To help shed light on that question and open doors to treatments, cures and new ways of protecting the brain from the initial traumatic injury, researchers from the Johns Hopkins Department of Psychiatry and Behavioral Sciences and the Department of Radiology and Radiological Sciences are testing a new imaging approach for spotting signs of sports-related traumatic brain injury in former NFL football players.
In their study published in the February 2015 issue of the journal Neurobiology of Disease, psychiatrist Jennifer Coughlin and colleagues enrolled retired NFL players, ages 57 to 74, who were recruited to the study by the NFL Players Association and by word of mouth. In both the players and normal aged-matched controls, the researchers used positron emission tomography (PET) to detect binding of a radiolabel to a known indicator of brain injury and repair called translocator protein.
Results showed that radiolabel binding was higher in players than in controls. Of the 12 brain regions studied, three—the right and left supramarginal cortex and the right side amygdala—showed significantly elevated radiolabel binding in the football players compared to the controls.

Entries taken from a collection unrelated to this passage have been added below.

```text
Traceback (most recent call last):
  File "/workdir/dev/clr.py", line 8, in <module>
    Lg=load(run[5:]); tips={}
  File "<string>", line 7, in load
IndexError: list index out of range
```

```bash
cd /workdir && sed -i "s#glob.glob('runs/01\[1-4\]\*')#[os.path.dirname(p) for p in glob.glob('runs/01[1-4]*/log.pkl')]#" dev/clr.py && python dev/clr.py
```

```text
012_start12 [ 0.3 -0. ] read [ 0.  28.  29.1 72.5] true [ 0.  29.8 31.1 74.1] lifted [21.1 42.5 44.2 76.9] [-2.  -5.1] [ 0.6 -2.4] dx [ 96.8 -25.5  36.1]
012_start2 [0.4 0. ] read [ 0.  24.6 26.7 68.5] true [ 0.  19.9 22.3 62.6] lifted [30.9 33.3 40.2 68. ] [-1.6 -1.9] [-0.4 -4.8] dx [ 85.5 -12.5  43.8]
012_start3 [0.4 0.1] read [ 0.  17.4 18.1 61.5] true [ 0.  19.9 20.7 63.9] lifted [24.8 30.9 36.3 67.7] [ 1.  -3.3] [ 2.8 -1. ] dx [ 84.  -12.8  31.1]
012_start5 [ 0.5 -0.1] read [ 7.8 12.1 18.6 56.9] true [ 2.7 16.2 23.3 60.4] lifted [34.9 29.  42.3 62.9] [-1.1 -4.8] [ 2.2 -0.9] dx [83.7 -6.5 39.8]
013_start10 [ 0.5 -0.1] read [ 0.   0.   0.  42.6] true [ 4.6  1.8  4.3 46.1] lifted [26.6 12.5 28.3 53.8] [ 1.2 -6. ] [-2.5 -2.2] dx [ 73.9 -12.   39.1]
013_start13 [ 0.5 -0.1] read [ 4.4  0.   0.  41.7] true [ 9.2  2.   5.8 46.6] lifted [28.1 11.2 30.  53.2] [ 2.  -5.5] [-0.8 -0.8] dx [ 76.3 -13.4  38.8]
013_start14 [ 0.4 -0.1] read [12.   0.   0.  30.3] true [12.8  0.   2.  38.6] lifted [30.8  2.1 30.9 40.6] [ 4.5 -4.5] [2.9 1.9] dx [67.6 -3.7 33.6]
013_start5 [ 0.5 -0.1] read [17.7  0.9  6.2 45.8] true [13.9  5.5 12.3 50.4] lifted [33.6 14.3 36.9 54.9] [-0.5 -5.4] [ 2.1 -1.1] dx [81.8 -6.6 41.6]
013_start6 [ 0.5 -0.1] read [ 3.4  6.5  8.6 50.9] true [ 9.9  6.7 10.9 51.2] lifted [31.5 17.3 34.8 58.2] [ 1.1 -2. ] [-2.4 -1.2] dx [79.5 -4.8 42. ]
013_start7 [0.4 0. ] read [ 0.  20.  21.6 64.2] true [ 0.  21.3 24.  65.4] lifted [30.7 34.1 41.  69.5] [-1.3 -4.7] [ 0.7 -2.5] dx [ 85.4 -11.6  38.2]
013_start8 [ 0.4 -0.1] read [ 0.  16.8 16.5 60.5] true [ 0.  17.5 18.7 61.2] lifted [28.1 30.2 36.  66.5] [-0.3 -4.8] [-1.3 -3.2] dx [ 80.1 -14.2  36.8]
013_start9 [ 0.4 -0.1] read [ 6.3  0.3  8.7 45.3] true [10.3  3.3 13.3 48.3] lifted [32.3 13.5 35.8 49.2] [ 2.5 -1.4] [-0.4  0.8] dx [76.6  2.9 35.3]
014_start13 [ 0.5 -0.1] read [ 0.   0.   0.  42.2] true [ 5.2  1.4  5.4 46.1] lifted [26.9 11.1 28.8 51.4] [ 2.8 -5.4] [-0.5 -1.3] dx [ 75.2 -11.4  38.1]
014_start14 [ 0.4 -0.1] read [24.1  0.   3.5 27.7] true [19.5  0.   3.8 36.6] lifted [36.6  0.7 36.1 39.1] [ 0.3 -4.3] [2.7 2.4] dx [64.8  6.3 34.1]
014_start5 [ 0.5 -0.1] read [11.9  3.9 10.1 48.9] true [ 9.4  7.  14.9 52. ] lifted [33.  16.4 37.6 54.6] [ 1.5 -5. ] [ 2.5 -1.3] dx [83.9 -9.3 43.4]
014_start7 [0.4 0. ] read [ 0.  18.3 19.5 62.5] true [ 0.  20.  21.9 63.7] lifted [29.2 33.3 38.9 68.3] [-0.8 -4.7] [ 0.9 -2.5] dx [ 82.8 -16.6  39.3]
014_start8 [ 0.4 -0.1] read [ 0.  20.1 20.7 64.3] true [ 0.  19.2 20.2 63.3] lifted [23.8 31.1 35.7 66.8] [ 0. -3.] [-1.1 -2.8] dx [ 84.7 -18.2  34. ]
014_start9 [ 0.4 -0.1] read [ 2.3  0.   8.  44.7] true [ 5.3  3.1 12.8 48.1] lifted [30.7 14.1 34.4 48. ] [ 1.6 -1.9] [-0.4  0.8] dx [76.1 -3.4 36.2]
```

Coughlin emphasizes that this was a pilot study to test whether their approach is valid for studying brain injury. “Only nine players were studied,” she says, “which means that the number is too small to rule out other factors that might cause similar symptoms,” such as smoking, drug and alcohol use, and family history of dementia.
“We hope to recruit more participants and partner with our colleagues around the country who will join us in using this and related PET scan techniques to look for brain events in football players,” Coughlin adds. “That may be the best way to provide enough data to reach more solid conclusions so we can eventually better guide players who suffer concussions.”
The research was supported by several funders including the National Institutes of Health, the NFL Charities and the GE/NFL Head Health Challenge. All want to know whether (and if so, how) repetitive hits to the head can trigger a biological pathway in the brain and cognitive, mood and behavioral impairments.